With growing environmental awareness and a combined effort towards reducing our carbon footprint, greener alternatives to energy-fuels are being implemented. Hydrogen is vital, futuristic energy as its burning is CO_x-free. Hydrogen is generated through multiple established routes, of which hydrocarbon steam reforming is the most widespread. Steam reforming is a mature technology with readily available resources, and moderate-high operating conditions. However, the use of hydrocarbons inevitably brings the production of CO_x. It, therefore, needs to be avoided in the long-term carbon neutrality goal. Cleaner, greener routes for H₂ production have been proposed to overcome the issues posed by steam reforming, one of them is ammonia cracking. Ammonia is a carbon-free hydrogen vector that is easier to store, transport, and convert to hydrogen via catalytic ammonia decomposition. Compared to methane steam reforming, ammonia decomposition is less endothermic (220 vs. 46 kJ mol^–1) and needs milder conditions (800 vs. 500 °C). Therefore, a steam reformer can be repurposed as ammonia cracker with minimal modifications.
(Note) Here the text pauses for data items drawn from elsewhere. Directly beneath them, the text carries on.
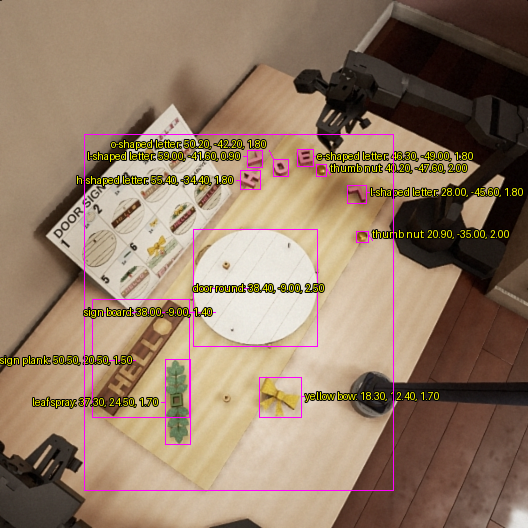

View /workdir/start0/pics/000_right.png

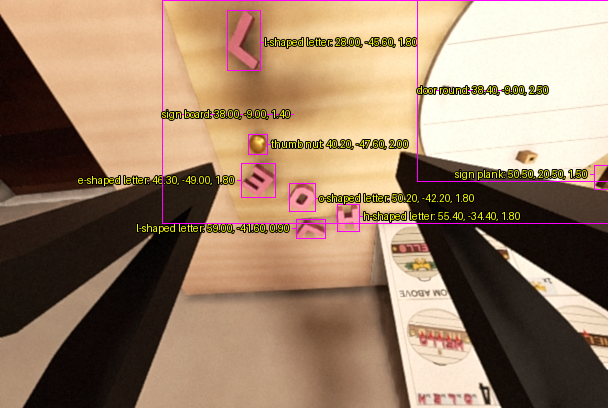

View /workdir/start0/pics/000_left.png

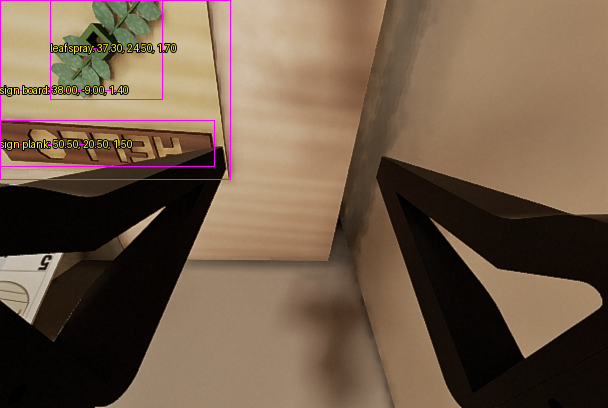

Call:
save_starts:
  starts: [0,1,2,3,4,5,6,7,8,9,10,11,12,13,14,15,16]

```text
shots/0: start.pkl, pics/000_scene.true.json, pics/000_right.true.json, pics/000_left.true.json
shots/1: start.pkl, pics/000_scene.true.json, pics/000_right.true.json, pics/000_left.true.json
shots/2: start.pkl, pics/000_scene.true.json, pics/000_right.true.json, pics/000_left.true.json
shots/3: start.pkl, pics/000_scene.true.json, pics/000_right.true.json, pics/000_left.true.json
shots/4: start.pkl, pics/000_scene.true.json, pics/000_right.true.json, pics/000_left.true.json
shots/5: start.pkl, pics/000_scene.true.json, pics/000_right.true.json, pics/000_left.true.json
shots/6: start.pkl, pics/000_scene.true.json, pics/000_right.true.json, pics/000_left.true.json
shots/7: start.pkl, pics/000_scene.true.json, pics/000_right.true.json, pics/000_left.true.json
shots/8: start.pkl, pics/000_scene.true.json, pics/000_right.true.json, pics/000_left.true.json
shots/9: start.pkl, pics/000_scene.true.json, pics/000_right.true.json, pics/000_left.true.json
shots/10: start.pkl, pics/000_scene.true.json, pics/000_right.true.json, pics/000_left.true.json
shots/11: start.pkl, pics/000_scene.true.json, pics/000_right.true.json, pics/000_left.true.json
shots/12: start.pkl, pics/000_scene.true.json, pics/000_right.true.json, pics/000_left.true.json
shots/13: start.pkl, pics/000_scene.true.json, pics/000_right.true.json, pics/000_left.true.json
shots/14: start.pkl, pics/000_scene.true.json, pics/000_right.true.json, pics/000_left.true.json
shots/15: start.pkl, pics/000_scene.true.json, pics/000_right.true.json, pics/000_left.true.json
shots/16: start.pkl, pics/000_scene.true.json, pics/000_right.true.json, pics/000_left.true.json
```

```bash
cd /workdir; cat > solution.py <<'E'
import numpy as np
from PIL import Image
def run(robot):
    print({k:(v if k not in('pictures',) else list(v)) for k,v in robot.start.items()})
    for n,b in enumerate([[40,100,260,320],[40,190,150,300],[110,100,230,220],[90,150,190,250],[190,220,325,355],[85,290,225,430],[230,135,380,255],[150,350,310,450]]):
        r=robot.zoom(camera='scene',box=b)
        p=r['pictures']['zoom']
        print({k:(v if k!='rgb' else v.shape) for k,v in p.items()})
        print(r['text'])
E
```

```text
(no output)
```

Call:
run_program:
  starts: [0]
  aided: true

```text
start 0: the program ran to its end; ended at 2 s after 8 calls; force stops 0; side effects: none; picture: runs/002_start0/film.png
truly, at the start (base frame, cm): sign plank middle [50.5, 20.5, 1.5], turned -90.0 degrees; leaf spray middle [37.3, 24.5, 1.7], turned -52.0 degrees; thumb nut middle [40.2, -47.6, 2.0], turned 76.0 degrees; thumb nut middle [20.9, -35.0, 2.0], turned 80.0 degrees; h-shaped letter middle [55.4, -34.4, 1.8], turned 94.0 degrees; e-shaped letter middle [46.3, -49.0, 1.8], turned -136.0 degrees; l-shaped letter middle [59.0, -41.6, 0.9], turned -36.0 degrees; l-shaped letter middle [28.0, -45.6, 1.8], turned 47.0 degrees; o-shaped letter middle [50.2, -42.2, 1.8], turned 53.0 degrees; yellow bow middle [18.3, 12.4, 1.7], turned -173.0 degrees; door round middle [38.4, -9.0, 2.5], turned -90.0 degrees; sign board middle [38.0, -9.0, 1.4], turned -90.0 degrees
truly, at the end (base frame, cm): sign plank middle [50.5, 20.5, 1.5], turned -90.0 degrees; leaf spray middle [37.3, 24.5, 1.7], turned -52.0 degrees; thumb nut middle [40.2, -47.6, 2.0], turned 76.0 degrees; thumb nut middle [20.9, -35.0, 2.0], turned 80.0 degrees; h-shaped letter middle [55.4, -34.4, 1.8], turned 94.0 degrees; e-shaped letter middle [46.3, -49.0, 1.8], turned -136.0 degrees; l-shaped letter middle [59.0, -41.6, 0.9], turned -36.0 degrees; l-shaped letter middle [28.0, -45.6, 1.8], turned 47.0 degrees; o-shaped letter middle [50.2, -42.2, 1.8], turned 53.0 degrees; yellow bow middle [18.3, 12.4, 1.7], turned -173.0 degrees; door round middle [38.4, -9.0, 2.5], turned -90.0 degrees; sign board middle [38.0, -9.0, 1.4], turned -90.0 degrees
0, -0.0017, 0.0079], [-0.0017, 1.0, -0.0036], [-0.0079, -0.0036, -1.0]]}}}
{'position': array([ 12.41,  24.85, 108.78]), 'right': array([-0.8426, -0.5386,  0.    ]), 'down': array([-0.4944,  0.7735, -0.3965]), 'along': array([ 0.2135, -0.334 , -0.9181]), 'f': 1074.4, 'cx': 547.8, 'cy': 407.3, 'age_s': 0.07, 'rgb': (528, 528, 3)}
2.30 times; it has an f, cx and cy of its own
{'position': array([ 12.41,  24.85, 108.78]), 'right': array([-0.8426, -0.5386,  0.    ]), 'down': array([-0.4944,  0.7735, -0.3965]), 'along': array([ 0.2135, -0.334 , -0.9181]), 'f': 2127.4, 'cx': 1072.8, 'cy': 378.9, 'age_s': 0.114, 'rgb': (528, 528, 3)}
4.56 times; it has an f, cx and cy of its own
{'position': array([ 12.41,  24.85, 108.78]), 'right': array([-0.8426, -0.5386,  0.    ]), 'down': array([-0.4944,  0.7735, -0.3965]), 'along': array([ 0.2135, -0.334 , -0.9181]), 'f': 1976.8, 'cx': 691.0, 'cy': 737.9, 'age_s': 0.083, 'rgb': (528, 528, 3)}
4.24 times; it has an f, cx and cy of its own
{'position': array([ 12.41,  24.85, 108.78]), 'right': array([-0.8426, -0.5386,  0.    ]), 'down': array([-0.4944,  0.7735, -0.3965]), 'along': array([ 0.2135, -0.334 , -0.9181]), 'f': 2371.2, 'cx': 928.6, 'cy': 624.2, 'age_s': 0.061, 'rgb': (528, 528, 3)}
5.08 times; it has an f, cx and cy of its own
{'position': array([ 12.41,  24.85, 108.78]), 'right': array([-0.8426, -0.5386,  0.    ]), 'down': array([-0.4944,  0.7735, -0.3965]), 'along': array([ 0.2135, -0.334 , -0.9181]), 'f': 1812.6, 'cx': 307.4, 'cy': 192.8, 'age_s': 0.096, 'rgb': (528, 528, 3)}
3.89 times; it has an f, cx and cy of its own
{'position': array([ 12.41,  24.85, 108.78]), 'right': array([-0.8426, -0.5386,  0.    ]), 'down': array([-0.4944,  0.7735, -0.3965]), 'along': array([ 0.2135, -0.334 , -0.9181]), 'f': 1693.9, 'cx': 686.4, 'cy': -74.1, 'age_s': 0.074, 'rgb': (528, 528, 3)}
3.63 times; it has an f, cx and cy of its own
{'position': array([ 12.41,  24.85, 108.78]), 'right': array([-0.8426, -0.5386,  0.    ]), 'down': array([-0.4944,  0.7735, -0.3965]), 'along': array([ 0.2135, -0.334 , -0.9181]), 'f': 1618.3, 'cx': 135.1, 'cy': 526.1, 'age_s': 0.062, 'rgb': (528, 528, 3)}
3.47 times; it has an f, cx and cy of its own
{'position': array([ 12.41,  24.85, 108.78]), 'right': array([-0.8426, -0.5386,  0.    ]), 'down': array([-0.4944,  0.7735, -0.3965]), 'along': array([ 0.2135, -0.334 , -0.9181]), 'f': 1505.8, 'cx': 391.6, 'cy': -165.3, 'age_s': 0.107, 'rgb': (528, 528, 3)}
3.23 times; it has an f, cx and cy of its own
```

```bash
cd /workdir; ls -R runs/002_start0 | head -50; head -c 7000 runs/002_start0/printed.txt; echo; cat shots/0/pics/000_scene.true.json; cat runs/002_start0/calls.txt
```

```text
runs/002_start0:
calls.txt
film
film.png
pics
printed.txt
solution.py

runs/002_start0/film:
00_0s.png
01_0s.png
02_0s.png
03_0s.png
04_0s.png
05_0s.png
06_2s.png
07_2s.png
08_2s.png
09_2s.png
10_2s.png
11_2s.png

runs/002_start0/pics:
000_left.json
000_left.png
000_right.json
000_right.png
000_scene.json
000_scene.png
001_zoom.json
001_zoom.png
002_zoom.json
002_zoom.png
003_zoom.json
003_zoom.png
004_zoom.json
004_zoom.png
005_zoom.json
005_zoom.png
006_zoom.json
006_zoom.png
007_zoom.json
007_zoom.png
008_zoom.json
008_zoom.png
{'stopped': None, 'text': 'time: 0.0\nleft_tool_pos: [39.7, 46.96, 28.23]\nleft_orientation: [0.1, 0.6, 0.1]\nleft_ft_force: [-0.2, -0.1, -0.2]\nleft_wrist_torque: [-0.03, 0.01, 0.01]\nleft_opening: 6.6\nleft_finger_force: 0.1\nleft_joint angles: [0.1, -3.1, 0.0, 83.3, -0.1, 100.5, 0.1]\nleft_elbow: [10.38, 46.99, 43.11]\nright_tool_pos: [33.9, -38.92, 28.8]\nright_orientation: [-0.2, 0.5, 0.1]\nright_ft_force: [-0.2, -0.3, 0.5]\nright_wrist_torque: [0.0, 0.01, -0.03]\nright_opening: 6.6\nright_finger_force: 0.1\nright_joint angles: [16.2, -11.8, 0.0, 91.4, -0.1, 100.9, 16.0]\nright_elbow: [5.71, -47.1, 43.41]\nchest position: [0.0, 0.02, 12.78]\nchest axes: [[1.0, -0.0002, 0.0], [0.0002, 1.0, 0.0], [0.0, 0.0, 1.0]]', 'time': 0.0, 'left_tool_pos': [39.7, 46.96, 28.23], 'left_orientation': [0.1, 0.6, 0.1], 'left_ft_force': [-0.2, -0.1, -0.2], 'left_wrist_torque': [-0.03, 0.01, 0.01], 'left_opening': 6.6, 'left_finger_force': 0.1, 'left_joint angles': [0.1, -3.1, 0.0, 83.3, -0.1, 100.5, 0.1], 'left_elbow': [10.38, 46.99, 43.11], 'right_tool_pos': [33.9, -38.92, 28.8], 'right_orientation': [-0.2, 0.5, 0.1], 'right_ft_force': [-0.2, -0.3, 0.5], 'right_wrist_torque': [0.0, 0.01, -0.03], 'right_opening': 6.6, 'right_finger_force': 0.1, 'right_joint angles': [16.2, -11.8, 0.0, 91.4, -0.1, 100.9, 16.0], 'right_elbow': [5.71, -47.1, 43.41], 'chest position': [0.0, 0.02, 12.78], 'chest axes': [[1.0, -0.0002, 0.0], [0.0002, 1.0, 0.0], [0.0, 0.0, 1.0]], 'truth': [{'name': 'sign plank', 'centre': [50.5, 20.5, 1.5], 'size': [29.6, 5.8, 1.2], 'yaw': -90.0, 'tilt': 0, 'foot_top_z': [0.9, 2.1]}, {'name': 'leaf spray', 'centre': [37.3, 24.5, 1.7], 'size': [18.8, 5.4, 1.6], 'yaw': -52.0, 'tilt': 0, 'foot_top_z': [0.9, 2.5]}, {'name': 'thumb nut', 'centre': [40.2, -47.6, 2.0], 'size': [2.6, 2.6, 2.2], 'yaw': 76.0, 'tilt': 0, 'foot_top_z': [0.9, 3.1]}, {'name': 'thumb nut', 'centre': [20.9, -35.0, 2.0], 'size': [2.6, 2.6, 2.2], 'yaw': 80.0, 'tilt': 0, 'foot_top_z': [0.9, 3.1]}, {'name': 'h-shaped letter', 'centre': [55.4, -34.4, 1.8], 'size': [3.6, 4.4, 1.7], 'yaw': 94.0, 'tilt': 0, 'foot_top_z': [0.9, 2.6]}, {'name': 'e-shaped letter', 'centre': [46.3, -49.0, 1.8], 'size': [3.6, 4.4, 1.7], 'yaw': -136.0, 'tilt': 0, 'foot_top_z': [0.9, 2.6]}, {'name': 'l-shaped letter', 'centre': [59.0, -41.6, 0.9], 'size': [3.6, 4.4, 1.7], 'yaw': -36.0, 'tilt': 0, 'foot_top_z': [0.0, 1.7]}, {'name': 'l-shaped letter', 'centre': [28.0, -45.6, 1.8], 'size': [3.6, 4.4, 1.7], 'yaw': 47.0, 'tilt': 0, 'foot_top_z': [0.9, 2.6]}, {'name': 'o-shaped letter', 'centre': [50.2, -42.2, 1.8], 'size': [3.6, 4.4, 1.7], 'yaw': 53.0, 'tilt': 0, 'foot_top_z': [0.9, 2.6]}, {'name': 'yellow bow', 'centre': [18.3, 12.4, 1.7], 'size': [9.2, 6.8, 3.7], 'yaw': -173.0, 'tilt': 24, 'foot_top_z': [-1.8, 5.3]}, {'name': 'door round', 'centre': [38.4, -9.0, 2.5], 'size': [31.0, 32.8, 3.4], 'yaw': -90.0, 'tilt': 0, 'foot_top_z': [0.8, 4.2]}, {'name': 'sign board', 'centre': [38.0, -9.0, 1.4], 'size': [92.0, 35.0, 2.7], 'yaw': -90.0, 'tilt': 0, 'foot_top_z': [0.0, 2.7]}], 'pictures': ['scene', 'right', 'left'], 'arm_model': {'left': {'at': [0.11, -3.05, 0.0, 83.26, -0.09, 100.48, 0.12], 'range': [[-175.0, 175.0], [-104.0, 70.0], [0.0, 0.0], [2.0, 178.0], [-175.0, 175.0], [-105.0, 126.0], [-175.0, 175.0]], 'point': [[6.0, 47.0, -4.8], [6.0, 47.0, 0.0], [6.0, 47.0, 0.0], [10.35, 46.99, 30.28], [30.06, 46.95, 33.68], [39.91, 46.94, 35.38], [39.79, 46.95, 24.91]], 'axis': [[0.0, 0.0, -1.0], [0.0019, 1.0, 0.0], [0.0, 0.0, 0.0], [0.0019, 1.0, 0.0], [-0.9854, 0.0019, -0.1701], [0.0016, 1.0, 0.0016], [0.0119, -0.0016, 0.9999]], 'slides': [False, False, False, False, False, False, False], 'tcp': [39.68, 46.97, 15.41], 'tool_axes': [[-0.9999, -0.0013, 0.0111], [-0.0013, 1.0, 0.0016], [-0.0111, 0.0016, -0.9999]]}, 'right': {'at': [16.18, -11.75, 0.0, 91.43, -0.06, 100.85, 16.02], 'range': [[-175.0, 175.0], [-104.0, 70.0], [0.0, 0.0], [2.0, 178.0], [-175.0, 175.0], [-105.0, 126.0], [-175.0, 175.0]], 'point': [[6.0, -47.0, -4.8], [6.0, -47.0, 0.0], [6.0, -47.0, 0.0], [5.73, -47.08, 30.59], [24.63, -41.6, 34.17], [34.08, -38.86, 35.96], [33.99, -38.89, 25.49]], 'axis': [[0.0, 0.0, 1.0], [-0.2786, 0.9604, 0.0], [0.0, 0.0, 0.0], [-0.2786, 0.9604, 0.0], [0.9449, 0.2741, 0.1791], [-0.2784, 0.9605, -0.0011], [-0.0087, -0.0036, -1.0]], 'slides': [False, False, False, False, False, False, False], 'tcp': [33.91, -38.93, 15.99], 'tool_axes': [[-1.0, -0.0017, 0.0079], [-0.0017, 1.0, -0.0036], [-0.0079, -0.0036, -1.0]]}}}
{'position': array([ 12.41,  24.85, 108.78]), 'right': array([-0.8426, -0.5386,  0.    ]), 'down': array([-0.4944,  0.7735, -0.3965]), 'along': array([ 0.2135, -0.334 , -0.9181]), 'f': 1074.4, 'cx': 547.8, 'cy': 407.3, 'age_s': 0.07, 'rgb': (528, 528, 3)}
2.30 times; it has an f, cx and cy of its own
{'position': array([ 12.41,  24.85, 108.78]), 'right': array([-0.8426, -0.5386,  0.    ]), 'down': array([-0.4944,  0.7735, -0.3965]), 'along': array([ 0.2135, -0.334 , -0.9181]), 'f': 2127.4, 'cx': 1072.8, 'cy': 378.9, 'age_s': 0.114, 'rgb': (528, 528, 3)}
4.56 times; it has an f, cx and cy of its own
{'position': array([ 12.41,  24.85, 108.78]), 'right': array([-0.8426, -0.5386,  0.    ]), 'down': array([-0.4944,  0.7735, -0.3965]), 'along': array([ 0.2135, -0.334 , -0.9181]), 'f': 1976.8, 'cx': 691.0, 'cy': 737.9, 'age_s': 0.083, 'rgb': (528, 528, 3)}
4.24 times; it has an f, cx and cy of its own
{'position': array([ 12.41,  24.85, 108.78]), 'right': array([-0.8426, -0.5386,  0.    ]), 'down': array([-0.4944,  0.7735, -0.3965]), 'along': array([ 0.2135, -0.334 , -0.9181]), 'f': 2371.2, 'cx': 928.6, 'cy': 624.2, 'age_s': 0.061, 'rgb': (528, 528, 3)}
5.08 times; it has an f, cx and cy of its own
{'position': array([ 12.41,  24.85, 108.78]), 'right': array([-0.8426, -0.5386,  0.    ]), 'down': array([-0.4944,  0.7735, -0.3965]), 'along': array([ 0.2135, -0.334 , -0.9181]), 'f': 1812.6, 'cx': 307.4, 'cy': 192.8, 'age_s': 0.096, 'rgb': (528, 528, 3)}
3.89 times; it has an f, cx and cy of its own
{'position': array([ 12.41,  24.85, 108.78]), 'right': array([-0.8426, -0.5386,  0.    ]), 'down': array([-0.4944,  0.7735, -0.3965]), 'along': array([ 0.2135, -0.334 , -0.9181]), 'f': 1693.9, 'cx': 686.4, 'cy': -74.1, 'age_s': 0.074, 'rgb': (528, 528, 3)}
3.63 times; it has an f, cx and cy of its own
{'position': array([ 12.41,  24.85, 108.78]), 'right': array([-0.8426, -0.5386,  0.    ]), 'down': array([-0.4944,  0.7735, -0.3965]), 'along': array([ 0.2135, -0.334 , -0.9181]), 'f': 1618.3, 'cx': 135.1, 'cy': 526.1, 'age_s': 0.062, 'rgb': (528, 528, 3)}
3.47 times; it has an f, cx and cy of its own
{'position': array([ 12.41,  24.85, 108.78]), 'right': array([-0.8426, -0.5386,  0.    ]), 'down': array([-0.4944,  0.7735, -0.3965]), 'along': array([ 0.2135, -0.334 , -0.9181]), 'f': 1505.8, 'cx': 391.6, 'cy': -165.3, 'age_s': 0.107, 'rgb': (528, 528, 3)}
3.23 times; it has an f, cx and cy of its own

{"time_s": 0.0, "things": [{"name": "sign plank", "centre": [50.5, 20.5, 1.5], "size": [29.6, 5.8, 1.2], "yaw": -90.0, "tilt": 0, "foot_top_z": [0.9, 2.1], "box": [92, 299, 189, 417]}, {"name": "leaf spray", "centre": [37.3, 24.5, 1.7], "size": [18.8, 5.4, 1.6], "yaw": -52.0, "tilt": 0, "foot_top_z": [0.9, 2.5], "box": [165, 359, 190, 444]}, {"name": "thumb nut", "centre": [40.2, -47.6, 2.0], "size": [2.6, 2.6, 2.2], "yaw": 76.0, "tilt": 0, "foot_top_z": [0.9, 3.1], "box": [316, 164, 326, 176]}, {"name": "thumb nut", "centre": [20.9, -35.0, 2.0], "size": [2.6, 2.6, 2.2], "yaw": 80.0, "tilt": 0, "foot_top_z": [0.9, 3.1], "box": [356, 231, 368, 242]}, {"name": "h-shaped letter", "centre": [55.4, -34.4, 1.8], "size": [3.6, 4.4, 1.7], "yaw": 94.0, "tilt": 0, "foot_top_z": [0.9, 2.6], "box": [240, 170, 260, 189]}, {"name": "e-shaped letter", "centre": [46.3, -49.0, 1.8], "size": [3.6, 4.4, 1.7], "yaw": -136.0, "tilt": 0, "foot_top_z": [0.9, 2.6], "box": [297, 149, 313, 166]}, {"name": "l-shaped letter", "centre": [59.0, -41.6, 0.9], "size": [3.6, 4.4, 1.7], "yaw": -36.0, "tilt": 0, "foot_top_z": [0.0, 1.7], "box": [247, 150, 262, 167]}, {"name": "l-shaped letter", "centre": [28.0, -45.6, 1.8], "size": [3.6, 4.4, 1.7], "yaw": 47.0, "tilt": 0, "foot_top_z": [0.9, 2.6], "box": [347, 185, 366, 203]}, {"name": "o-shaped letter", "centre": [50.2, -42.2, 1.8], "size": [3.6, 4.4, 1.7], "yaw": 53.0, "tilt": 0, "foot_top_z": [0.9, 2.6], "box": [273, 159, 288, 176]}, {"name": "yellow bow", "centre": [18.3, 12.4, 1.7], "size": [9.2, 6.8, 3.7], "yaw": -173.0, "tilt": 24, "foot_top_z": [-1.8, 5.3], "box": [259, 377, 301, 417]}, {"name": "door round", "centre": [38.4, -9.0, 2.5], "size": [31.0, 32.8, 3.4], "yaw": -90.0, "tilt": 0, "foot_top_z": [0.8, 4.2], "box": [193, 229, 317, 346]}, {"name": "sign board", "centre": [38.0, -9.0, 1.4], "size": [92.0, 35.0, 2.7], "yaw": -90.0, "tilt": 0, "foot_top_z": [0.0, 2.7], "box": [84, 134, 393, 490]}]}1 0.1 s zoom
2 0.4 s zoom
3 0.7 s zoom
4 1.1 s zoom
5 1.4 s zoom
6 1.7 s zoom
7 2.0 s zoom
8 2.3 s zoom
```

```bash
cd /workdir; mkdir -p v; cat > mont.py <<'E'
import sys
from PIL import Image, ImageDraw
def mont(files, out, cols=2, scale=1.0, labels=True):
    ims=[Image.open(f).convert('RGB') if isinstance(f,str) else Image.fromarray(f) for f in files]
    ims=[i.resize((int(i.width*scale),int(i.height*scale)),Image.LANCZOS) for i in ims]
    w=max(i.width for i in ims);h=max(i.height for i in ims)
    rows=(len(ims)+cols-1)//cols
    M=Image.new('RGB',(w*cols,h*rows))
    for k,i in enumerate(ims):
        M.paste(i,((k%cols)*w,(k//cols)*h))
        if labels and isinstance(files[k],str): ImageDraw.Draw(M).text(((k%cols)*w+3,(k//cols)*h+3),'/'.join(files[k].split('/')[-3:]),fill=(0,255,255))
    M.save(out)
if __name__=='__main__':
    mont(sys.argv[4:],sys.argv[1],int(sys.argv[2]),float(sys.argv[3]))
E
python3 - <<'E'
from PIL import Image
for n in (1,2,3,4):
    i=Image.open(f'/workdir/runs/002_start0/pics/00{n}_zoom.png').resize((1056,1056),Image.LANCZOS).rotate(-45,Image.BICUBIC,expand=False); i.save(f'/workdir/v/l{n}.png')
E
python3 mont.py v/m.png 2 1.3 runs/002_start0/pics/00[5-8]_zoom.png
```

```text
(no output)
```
Towards that effect, we present a combined process simulations and computational fluid dynamics (CFD) approach to repurpose an industrial steam reformer as an ammonia cracker. The proposed reformer is modeled in a shell-and-tube configuration, with a Ba-Co-Ce catalyst loaded in multiple tubes and heated from the shell. Firstly, laboratory-scale ammonia decomposition runs were performed in a packed-bed reactor from which intrinsic kinetics were obtained as a modified power-law rate expression. Coupling them with a 2D cylindrical catalyst pellet incorporating heat-mass transfer effects in a cracker tube, process optimization is performed using gPROMS®. The optimization studies suggest using a profiled wall temperature to effectively use the entire tube length; avoiding cold spots (Figure 1). In the following stages, LES-based CFD simulations are performed using Barracuda Virtual Reactor® to further propose effective temperature control strategies for this endothermic reaction.